Условие было выдвинуто в ультимативной форме. Сосюра хмуро опустил голову. Он знал, что перед ним, собственно, открылась лишь одна страница огромной, нечеловеческой трагедии.

- Я понимал, что за лишнее слово мне придется отвечать по всей строгости советских законов, - говорил мне в «Конче Заспе» Сосюра. -И, возможно, навлечь на себя обвинение, которое могло бы стоить мне жизни. Я дал расписку о молчании. Тем более, что ко мне на выручку утром явились Юрий Смолич и Дмитро Бедзик. Устраивать публичное разоблачение я не решился. Так, Юра, я почти всю жизнь прятал в тайниках своей памяти то кошмарное событие.

Я понимал Сосюру. Он как бы чувствовал свой близкий конец и спешил открыться передо мной до конца. Мы долго ходили с ним по аллеям санатория. Я видел, как ему нездоровится, очевидно, резко поднялось давление, но уходить к себе в номер он не хотел и только упрямо растирал затылок. Помнится, мы перебрали в разговоре многие писательские проблемы. Сосюра сетовал на усиление партийного нажима на литературу - был конец шестидесятых, угасание так называемой «оттепели», - жаловался на ужесточение цензуры и на то, как по существу все вернулось к старым сталинским методам запугивания и давления.

- Почему Бог дал нам так мало сил! - произнес он сокрушенно. - Если бы мне было отпущено еще хотя бы лет двадцать...

- Все свои планы, Владимир Николаевич, вы все равно не реализовали бы, - как бы утешил его я.

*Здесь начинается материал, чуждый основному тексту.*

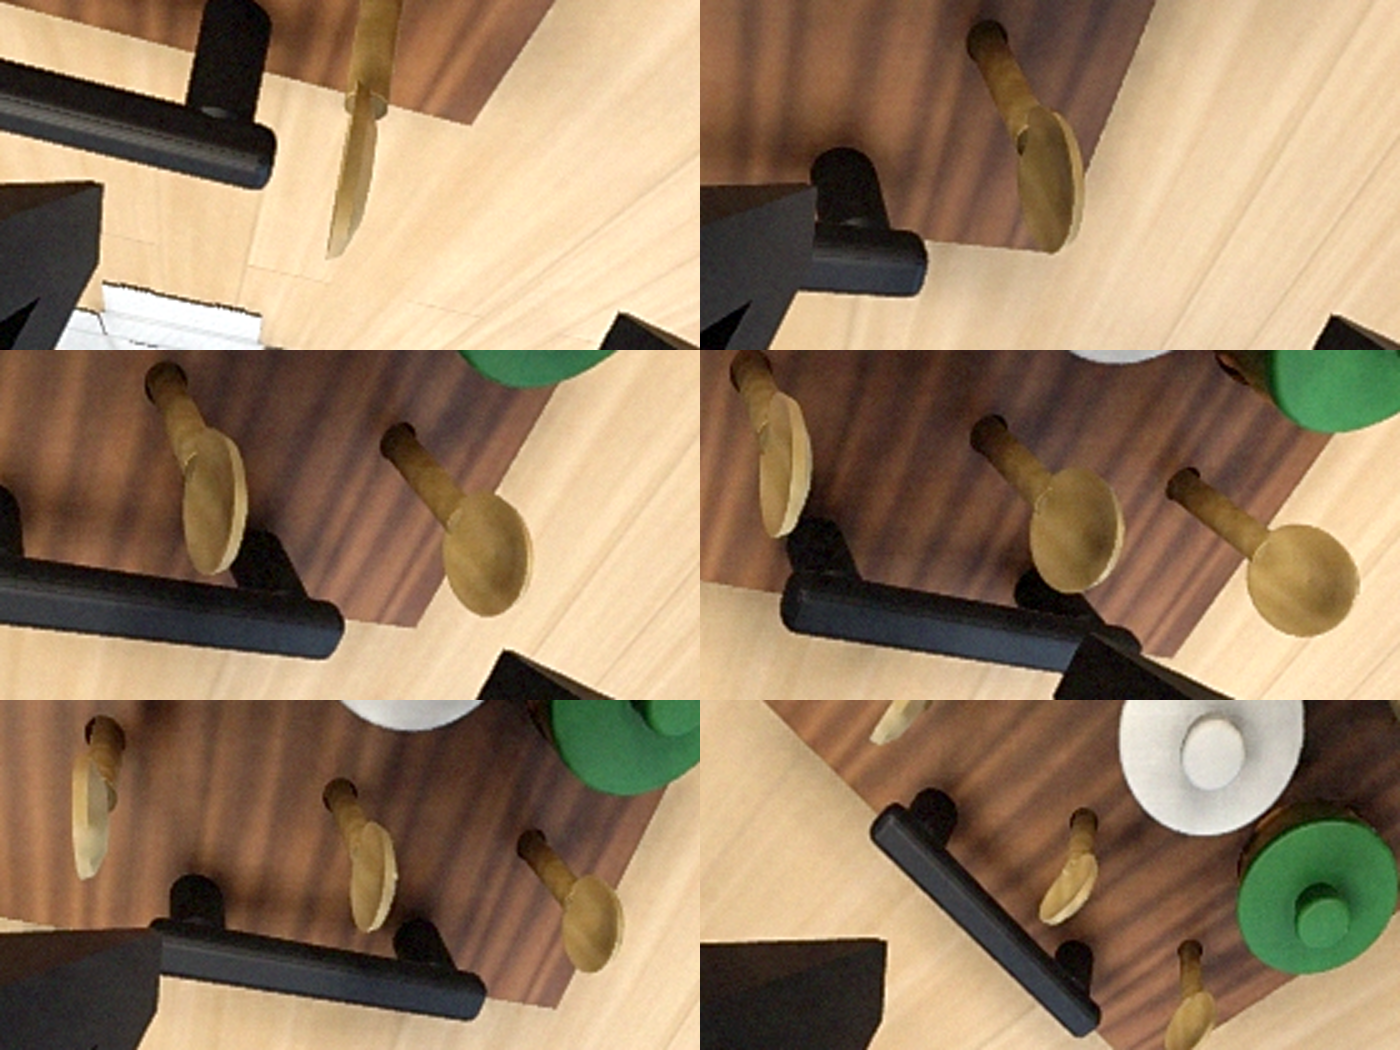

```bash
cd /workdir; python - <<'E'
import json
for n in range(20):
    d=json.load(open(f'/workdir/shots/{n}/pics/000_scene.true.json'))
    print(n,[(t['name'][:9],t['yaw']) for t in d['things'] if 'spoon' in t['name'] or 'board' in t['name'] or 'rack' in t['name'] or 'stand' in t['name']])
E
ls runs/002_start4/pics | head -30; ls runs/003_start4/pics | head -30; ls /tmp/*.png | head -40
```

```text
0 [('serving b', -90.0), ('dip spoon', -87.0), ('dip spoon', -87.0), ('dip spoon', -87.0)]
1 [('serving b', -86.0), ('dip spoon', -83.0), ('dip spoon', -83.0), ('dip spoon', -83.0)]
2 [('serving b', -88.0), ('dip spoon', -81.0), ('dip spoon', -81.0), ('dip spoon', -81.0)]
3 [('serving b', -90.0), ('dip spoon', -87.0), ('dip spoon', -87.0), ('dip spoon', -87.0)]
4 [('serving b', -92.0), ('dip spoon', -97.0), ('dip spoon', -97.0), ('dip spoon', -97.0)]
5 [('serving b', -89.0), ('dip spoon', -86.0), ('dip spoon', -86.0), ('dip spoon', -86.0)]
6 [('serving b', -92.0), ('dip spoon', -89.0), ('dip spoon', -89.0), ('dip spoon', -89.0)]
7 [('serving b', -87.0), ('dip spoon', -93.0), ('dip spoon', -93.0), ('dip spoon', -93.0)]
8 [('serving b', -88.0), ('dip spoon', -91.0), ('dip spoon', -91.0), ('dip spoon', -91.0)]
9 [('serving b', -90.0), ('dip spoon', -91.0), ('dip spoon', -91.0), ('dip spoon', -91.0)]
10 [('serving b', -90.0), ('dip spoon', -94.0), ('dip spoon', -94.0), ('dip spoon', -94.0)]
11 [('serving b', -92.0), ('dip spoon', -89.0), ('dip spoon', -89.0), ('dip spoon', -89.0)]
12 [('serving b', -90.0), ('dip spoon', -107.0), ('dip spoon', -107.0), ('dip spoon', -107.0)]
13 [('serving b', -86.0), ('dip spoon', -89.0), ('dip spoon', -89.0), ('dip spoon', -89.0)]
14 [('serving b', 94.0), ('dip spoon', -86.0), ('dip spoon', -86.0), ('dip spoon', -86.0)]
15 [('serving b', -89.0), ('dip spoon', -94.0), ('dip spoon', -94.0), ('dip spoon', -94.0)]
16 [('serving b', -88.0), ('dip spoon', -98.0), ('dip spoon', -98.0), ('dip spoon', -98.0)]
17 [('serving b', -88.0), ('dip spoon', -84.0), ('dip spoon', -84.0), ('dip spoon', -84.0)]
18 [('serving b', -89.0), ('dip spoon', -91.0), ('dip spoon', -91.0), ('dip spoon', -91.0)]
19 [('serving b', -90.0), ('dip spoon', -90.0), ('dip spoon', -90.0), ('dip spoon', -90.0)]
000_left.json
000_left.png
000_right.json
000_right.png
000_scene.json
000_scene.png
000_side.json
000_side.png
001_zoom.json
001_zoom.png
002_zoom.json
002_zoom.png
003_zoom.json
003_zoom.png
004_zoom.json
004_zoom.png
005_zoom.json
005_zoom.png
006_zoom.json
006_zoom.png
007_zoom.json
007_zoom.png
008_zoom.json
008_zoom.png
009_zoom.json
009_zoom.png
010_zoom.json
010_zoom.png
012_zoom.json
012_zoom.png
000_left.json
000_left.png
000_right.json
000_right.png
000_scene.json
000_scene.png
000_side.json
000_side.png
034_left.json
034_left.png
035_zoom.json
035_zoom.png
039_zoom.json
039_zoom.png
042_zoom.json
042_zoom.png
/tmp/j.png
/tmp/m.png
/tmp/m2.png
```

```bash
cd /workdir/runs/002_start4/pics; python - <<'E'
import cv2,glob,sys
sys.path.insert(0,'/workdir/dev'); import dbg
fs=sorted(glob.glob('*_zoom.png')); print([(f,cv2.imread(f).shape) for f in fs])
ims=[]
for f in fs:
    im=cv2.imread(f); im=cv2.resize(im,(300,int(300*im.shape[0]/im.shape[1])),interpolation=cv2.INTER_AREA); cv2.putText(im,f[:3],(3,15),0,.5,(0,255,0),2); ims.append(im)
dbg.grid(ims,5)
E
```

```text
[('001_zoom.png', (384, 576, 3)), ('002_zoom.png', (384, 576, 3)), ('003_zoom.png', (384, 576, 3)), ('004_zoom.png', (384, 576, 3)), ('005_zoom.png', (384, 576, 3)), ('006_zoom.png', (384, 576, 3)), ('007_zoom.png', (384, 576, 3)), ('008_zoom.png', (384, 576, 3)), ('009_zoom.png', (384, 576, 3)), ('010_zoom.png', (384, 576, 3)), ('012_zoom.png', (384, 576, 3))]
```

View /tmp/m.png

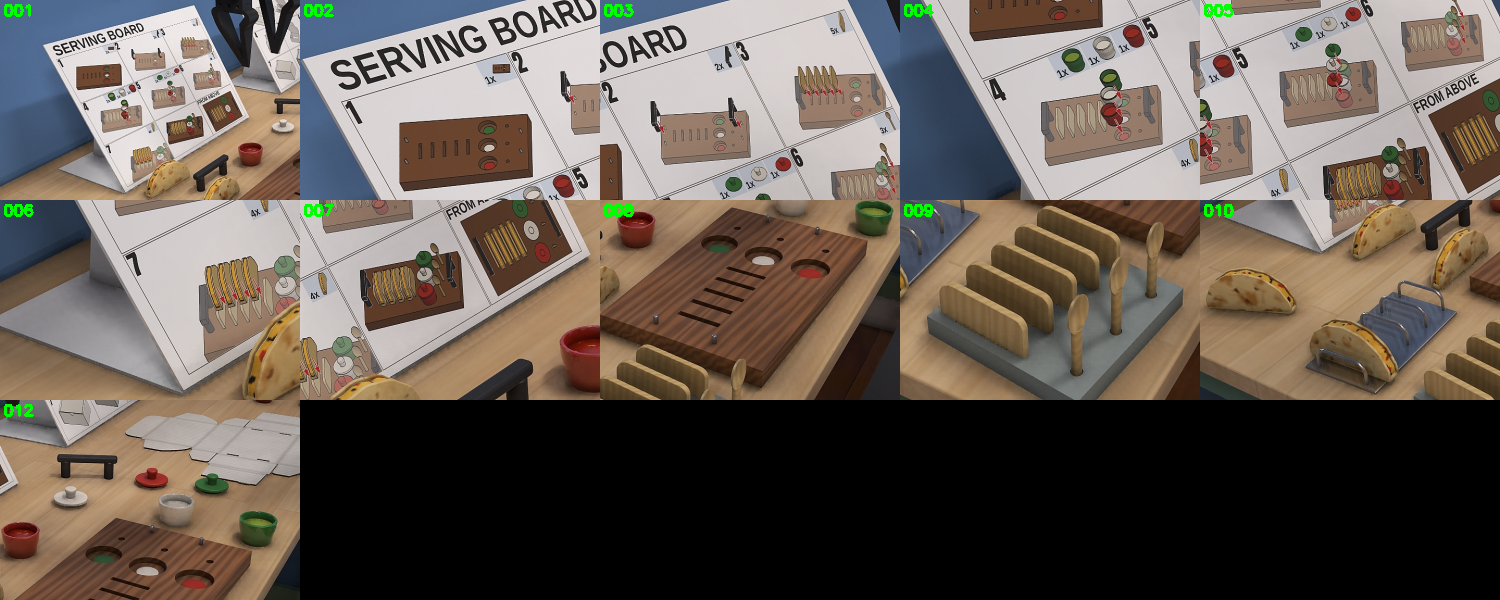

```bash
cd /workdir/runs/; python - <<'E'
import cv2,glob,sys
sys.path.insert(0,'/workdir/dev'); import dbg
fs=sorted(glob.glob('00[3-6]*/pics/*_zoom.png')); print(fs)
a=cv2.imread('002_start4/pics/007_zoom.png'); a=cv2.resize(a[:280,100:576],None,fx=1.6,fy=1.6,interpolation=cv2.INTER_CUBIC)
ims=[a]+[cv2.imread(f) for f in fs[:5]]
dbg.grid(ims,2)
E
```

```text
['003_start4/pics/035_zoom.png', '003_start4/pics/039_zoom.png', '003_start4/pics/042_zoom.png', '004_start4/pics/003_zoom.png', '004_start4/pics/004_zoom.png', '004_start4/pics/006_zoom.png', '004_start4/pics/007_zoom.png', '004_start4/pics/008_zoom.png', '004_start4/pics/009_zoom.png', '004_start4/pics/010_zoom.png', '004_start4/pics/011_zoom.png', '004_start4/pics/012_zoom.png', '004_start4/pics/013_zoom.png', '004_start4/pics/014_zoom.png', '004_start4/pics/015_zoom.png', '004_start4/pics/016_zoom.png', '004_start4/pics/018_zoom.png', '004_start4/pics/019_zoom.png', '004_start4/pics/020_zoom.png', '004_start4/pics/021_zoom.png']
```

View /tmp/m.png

- Все - нет, а две идеи... за них бы стоило побороться. Первая: я обязательно написал бы книгу о моей великой любви к моей синеокой Марии! Я написал бы о страшном, диком, нечеловеческом надругательстве над Марией, когда ее после войны бериевская банда бросила в лагерь, как ее мучили и издевались над ее красотой. С одной только целью - опорочить украинского поэта Владимира Сосюру!

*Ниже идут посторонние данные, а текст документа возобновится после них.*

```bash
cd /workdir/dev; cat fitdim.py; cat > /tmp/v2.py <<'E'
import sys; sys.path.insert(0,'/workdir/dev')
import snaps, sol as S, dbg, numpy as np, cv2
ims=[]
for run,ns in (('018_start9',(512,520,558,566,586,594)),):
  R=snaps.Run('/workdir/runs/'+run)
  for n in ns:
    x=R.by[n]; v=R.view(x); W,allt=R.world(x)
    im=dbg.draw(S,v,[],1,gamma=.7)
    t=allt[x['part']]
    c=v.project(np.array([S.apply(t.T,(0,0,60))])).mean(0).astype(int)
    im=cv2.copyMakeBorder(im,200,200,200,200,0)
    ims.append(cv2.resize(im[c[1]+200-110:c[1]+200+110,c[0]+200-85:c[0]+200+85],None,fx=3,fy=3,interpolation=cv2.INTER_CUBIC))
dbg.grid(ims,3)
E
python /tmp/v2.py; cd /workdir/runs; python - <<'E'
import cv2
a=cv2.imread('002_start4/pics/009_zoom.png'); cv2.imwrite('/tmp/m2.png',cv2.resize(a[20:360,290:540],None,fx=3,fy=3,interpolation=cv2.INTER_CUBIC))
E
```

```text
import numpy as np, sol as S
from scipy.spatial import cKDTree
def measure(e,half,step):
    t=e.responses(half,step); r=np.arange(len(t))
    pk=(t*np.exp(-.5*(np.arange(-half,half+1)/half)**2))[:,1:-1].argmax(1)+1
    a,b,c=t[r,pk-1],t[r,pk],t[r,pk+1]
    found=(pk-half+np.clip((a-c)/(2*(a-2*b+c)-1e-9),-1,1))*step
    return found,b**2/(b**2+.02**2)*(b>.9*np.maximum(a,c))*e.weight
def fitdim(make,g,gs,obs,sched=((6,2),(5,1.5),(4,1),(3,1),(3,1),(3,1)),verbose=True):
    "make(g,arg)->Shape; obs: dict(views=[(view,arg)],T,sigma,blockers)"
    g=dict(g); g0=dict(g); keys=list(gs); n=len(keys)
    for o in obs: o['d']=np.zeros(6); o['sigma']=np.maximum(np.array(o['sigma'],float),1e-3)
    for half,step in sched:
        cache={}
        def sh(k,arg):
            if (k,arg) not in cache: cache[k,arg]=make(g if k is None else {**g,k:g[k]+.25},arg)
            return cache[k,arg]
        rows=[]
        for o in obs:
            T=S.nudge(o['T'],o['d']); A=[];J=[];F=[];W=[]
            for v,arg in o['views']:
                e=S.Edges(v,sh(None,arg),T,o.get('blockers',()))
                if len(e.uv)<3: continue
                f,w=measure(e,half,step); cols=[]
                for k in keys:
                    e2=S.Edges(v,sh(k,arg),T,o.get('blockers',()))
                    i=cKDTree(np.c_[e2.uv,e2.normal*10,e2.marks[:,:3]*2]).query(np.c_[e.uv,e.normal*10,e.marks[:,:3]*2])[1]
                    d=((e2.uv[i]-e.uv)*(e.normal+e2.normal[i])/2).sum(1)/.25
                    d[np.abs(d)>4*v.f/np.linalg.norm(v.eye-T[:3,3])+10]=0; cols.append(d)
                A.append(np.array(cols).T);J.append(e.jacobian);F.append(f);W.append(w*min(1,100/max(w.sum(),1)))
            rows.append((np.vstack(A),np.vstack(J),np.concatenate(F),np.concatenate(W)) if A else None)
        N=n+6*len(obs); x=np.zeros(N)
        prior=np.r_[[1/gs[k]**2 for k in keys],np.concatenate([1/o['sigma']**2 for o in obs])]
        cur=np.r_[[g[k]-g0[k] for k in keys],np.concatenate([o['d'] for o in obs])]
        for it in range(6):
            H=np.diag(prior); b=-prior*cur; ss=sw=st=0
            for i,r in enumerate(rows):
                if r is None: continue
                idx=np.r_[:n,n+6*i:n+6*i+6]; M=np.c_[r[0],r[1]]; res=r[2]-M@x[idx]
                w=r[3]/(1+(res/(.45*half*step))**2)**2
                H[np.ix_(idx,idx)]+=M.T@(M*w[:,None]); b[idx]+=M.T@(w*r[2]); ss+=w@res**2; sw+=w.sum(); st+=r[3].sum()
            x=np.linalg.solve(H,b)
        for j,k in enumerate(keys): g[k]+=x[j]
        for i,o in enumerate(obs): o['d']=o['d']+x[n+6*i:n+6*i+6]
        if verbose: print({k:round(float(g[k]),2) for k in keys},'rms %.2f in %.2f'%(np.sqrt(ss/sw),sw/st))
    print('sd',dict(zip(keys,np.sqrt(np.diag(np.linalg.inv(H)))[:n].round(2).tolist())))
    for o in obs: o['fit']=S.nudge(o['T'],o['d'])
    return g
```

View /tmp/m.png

- А вторая ваша идея? - поторопил его я, чувствуя, что ему совсем стало плохо.

- Я переписал бы заново свою поэму «Мазепа». Можешь передать своему батьке, моему дорогому другу Дмитру Бедзику, что в 33-м он не напрасно вырвал меня из рук милицейских жандармов. Свою новую поэму о великом нашем предке я буду писать до самой смерти. Это будет бомба! Если она взорвется, там, наверху, многим не поздоровится!

Хочется поблагодарить великого поэта Украины: «Спасибо, что вы сдержали слово! Ваша поэма радует нас и будет радовать не одно поколение украинцев!»